On top of this challenge, poorly managed hospital operations often cause patients to wait for long hours in order to see general practitioners or other specialists. This minimizes the quality of care because patients will only get a minimal amount of time to spend with the medical professional, despite spending a considerable of time in a hospital (Ornstein 15).

Patients also suffer from increased hospital costs when mismanagement occurs. This may come about as a result of the mistakes that the mismanaged hospitals made. Alternatively, it may be a result of the persistent medical problems that the latter institution did not address. For instance, a surgeon may leave a foreign object in a patient’s body owing to a tight schedule; this may cause the patient to develop gangrene or even worse conditions.

Alternatively, a hospital with mismanaged hospital operations may handle patients inadequately during an outbreak and thus lead to the spread of disease around the institution’s environment. Not only will this affect the actual patients in the hospital, but it will also lead to the creation of other patients in the institution. Therefore, poorly managed hospital operations sometimes lead to even more problems among the patients that had previously exited. This is pitiful and unacceptable especially with regard to hospital missions and objectives. When these dire situations arise, they tend to undermine the exact principles that led to the development or instatement of those hospitals in the first place.

Hospital administrators and directors also tend to experience a lot of difficulties when their employees manage their institutions’ operations poorly. This is because they will be spending resources on solving the wrong problems without getting to the underlying issue. For instance, a hospital that focuses its treatment plans on doctors’ schedules rather than patient outcomes tends to get overwhelmed by overcrowding in some units and underutilization in other entities.

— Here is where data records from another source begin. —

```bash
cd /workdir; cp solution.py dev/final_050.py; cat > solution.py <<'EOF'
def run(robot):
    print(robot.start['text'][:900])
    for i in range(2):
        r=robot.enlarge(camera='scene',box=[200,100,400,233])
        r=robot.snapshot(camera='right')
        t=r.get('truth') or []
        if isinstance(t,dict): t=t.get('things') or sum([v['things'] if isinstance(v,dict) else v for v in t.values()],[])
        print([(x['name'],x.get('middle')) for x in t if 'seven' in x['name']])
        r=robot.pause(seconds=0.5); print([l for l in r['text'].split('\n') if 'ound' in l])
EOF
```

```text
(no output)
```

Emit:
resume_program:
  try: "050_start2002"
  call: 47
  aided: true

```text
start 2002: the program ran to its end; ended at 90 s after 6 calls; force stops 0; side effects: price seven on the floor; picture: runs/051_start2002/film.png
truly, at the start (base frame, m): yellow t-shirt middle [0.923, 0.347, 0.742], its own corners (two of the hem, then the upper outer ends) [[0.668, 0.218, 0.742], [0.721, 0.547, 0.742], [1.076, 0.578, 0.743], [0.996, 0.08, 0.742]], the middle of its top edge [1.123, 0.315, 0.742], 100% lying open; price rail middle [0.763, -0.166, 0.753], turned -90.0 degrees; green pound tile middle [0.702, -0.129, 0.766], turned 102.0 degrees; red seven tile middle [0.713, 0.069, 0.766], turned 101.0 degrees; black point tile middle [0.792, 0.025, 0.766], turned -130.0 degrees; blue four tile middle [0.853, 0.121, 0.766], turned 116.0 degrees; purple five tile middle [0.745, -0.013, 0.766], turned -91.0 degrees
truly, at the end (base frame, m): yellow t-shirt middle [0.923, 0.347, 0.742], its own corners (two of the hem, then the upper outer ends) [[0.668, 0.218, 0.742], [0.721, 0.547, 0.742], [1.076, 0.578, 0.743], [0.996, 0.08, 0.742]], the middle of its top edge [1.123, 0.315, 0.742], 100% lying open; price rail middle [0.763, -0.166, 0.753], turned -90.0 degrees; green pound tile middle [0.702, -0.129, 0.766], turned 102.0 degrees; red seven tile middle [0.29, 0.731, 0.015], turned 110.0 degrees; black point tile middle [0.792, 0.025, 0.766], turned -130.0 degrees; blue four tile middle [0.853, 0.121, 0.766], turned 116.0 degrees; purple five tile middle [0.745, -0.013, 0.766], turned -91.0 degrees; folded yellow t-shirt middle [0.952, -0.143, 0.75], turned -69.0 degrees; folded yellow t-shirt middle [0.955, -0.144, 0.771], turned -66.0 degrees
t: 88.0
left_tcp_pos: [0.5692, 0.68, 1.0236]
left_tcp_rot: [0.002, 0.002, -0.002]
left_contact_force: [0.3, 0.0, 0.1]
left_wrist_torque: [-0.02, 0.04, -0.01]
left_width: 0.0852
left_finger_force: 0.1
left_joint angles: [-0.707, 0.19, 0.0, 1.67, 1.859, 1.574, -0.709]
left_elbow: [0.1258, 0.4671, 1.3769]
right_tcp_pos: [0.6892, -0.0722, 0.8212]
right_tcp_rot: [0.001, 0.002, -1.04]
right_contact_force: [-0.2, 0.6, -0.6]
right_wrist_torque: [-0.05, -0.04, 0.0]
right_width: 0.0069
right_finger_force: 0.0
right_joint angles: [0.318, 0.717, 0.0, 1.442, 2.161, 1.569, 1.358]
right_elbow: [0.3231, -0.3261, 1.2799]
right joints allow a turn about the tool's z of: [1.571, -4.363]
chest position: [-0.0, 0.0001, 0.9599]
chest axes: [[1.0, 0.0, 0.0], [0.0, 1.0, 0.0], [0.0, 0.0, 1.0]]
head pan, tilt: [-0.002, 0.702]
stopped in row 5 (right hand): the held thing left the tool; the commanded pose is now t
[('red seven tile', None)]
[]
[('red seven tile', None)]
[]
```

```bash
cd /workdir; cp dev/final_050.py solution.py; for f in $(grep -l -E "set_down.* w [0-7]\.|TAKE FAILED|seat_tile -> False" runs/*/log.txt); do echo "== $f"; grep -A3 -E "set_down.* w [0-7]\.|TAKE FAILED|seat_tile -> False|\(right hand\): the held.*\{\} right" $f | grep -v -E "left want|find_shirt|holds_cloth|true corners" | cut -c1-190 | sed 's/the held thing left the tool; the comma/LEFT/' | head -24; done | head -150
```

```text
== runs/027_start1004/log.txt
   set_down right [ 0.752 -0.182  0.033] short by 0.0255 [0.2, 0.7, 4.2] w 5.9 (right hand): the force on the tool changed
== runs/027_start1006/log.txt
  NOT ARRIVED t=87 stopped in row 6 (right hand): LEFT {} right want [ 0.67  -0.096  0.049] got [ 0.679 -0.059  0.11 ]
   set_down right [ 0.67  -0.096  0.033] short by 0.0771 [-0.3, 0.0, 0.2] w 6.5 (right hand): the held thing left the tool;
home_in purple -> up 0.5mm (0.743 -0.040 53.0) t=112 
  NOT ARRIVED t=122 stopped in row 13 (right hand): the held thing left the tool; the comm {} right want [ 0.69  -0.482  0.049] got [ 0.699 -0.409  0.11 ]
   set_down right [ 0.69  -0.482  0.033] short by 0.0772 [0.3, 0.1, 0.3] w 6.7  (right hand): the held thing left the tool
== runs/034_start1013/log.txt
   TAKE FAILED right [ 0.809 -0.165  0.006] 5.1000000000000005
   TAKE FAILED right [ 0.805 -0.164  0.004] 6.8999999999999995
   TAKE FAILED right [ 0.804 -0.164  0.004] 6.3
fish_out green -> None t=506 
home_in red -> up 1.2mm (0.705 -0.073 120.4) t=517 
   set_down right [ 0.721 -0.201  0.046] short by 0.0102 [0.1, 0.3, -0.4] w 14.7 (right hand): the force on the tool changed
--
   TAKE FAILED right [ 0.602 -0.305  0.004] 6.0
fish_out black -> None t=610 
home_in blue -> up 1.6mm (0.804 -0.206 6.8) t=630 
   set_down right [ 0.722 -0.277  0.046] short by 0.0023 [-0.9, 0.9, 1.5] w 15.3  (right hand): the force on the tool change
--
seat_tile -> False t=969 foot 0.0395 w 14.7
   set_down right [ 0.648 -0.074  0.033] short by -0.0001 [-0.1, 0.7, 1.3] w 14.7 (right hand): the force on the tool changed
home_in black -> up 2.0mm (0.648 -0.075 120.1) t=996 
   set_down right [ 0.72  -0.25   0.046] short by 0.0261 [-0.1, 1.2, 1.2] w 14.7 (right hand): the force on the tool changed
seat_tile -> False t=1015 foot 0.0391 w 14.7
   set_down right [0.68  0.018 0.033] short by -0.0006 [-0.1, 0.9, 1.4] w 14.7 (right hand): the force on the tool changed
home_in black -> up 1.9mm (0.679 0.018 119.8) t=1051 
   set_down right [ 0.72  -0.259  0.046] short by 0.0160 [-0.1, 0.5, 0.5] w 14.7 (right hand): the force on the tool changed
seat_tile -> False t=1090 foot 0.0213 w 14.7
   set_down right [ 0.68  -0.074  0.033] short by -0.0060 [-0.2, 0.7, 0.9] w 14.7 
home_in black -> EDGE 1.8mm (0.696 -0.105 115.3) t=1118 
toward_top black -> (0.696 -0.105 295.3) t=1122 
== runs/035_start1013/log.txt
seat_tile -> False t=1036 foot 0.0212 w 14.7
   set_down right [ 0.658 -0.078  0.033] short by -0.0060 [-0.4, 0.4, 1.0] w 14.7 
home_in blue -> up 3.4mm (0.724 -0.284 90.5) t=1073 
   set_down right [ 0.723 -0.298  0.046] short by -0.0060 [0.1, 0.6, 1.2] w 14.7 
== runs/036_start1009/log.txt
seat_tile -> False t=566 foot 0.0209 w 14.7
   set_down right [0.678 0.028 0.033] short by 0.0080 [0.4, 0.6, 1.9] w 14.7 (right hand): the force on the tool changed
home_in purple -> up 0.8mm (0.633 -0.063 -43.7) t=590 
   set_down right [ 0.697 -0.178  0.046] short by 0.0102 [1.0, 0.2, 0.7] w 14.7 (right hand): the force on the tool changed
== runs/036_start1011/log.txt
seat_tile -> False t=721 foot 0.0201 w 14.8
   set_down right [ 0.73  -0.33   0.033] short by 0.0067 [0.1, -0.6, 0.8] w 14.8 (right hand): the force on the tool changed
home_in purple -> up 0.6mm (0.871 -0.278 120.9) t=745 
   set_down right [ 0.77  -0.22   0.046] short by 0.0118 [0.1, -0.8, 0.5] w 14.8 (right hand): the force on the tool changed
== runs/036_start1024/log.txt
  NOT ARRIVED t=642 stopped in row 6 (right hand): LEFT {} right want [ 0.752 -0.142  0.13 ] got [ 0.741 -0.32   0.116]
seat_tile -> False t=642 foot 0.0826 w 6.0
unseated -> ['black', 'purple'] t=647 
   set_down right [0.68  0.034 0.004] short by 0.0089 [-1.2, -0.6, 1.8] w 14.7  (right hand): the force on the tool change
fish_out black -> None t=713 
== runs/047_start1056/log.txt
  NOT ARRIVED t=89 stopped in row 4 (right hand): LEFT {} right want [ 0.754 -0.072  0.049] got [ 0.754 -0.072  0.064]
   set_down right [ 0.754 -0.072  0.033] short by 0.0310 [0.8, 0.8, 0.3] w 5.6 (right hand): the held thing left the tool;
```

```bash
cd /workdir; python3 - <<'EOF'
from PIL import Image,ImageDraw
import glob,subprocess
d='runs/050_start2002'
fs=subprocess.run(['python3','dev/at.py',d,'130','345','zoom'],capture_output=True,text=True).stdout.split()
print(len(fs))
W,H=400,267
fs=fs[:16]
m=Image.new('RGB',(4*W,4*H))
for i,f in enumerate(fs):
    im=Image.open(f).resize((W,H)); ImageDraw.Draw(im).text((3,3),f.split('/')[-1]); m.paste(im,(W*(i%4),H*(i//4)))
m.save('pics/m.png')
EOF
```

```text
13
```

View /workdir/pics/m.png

Instead of redistributing patient care around various units and instituting a care system that will work well for the clients, these hospitals will dwell on increasing capacity. Such a strategy will add to hospital costs and may not even improve efficiency.

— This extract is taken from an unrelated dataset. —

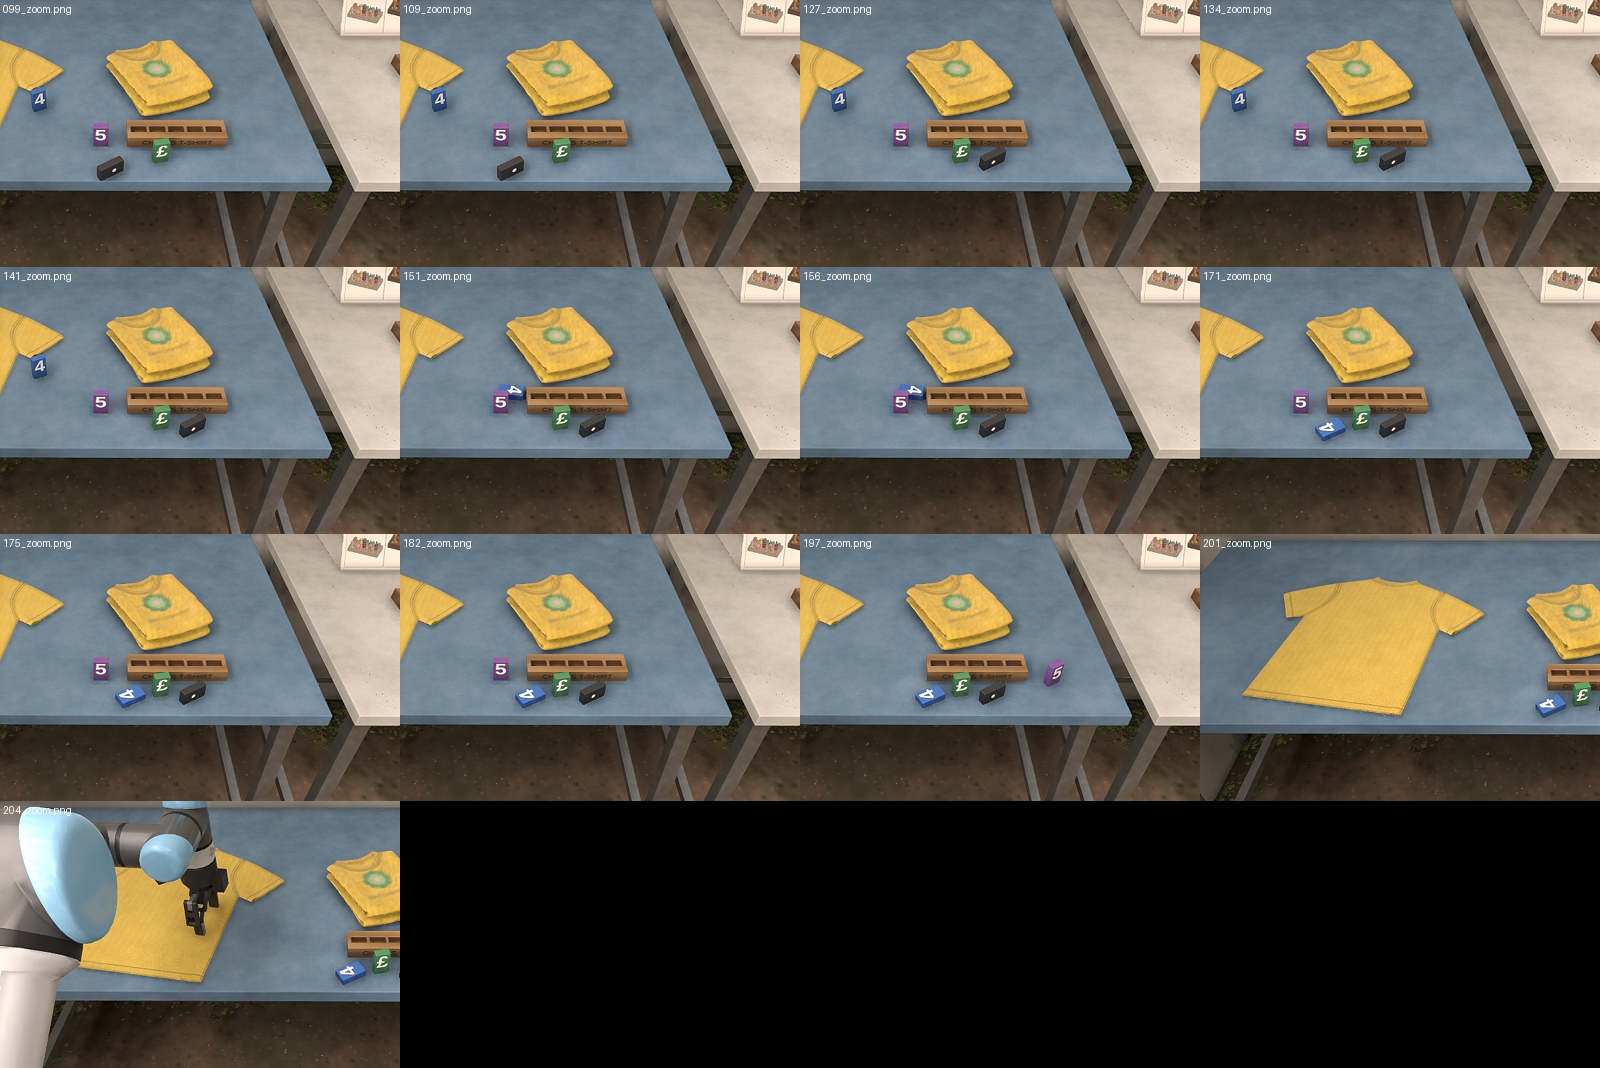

Poorly management hospitals operations tend to cause a lot of stress among the concerned professionals. Nurses and doctors derive satisfaction from their ability to provide acceptable results. When these outcomes become few and far between, then chances are that most of them may lack job satisfaction. Issues of resignation may become more prominent in the institution, and it could develop an ill reputation as a dreadful employer. This may create a cycle of even worse performance in the organization because doctors will only work there as a last result.

Works Cited

Ornstein, Charles. “Report details risks to patient’s lives.” Los Angeles Times, 2007: 15. Print.

Tucker, Anita & Spear, Steven. “Operational failures and interruptions in hospital nursing.” Health Service Research 41.3(2006): 643-662. Web.